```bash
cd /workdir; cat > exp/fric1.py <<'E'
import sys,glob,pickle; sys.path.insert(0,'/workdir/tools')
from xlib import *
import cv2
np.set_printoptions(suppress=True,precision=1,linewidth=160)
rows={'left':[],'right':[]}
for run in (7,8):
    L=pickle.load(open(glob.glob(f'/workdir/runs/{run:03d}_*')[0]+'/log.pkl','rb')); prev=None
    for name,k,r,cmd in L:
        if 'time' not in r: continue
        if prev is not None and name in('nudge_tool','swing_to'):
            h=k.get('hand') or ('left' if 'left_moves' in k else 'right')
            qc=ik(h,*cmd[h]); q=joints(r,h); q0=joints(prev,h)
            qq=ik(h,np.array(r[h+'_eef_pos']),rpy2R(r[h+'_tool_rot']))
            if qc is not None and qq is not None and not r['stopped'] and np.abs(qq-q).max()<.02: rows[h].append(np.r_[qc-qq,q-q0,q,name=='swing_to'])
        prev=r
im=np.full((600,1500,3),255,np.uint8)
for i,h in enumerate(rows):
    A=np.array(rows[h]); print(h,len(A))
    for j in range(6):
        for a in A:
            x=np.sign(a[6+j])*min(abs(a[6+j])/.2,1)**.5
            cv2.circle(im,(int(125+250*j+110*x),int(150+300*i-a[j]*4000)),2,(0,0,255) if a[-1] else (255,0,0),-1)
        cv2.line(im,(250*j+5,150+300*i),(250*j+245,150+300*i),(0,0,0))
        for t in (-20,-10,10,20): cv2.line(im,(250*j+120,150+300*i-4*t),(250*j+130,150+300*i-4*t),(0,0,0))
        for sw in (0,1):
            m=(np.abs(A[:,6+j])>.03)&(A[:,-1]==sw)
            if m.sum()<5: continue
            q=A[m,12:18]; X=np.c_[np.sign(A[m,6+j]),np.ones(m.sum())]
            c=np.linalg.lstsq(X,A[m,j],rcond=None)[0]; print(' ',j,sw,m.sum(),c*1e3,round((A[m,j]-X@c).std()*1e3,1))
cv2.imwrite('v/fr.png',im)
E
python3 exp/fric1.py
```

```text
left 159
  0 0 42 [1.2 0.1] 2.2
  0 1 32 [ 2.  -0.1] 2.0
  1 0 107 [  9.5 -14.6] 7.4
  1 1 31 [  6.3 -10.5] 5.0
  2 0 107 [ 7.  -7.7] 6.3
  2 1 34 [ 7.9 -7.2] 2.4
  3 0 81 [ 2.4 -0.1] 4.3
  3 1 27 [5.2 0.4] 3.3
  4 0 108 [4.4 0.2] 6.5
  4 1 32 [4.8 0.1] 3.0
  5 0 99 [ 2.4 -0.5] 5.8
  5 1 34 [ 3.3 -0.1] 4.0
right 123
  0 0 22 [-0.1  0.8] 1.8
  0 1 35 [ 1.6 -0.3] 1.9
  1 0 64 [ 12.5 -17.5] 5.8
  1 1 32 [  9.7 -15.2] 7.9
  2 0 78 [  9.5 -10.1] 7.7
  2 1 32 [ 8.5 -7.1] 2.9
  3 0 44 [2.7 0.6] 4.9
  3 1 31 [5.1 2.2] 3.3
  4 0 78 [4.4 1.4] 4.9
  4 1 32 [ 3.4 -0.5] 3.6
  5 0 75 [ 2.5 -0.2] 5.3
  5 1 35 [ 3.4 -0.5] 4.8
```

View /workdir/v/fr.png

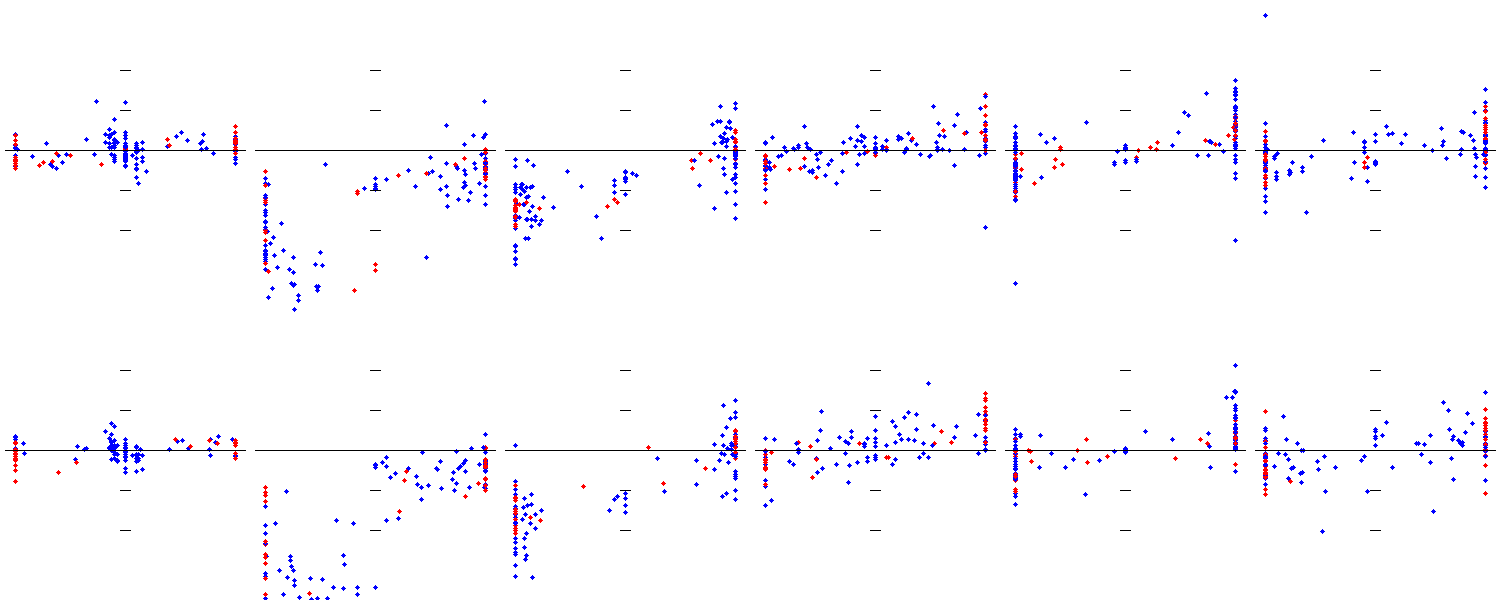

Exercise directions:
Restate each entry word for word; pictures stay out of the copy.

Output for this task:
```bash
cd /workdir; cat > exp/fric1.py <<'E'
import sys,glob,pickle; sys.path.insert(0,'/workdir/tools')
from xlib import *
import cv2
np.set_printoptions(suppress=True,precision=1,linewidth=160)
rows={'left':[],'right':[]}
for run in (7,8):
    L=pickle.load(open(glob.glob(f'/workdir/runs/{run:03d}_*')[0]+'/log.pkl','rb')); prev=None
    for name,k,r,cmd in L:
        if 'time' not in r: continue
        if prev is not None and name in('nudge_tool','swing_to'):
            h=k.get('hand') or ('left' if 'left_moves' in k else 'right')
            qc=ik(h,*cmd[h]); q=joints(r,h); q0=joints(prev,h)
            qq=ik(h,np.array(r[h+'_eef_pos']),rpy2R(r[h+'_tool_rot']))
            if qc is not None and qq is not None and not r['stopped'] and np.abs(qq-q).max()<.02: rows[h].append(np.r_[qc-qq,q-q0,q,name=='swing_to'])
        prev=r
im=np.full((600,1500,3),255,np.uint8)
for i,h in enumerate(rows):
    A=np.array(rows[h]); print(h,len(A))
    for j in range(6):
        for a in A:
            x=np.sign(a[6+j])*min(abs(a[6+j])/.2,1)**.5
            cv2.circle(im,(int(125+250*j+110*x),int(150+300*i-a[j]*4000)),2,(0,0,255) if a[-1] else (255,0,0),-1)
        cv2.line(im,(250*j+5,150+300*i),(250*j+245,150+300*i),(0,0,0))
        for t in (-20,-10,10,20): cv2.line(im,(250*j+120,150+300*i-4*t),(250*j+130,150+300*i-4*t),(0,0,0))
        for sw in (0,1):
            m=(np.abs(A[:,6+j])>.03)&(A[:,-1]==sw)
            if m.sum()<5: continue
            q=A[m,12:18]; X=np.c_[np.sign(A[m,6+j]),np.ones(m.sum())]
            c=np.linalg.lstsq(X,A[m,j],rcond=None)[0]; print(' ',j,sw,m.sum(),c*1e3,round((A[m,j]-X@c).std()*1e3,1))
cv2.imwrite('v/fr.png',im)
E
python3 exp/fric1.py
```

```text
left 159
  0 0 42 [1.2 0.1] 2.2
  0 1 32 [ 2.  -0.1] 2.0
  1 0 107 [  9.5 -14.6] 7.4
  1 1 31 [  6.3 -10.5] 5.0
  2 0 107 [ 7.  -7.7] 6.3
  2 1 34 [ 7.9 -7.2] 2.4
  3 0 81 [ 2.4 -0.1] 4.3
  3 1 27 [5.2 0.4] 3.3
  4 0 108 [4.4 0.2] 6.5
  4 1 32 [4.8 0.1] 3.0
  5 0 99 [ 2.4 -0.5] 5.8
  5 1 34 [ 3.3 -0.1] 4.0
right 123
  0 0 22 [-0.1  0.8] 1.8
  0 1 35 [ 1.6 -0.3] 1.9
  1 0 64 [ 12.5 -17.5] 5.8
  1 1 32 [  9.7 -15.2] 7.9
  2 0 78 [  9.5 -10.1] 7.7
  2 1 32 [ 8.5 -7.1] 2.9
  3 0 44 [2.7 0.6] 4.9
  3 1 31 [5.1 2.2] 3.3
  4 0 78 [4.4 1.4] 4.9
  4 1 32 [ 3.4 -0.5] 3.6
  5 0 75 [ 2.5 -0.2] 5.3
  5 1 35 [ 3.4 -0.5] 4.8
```

View /workdir/v/fr.png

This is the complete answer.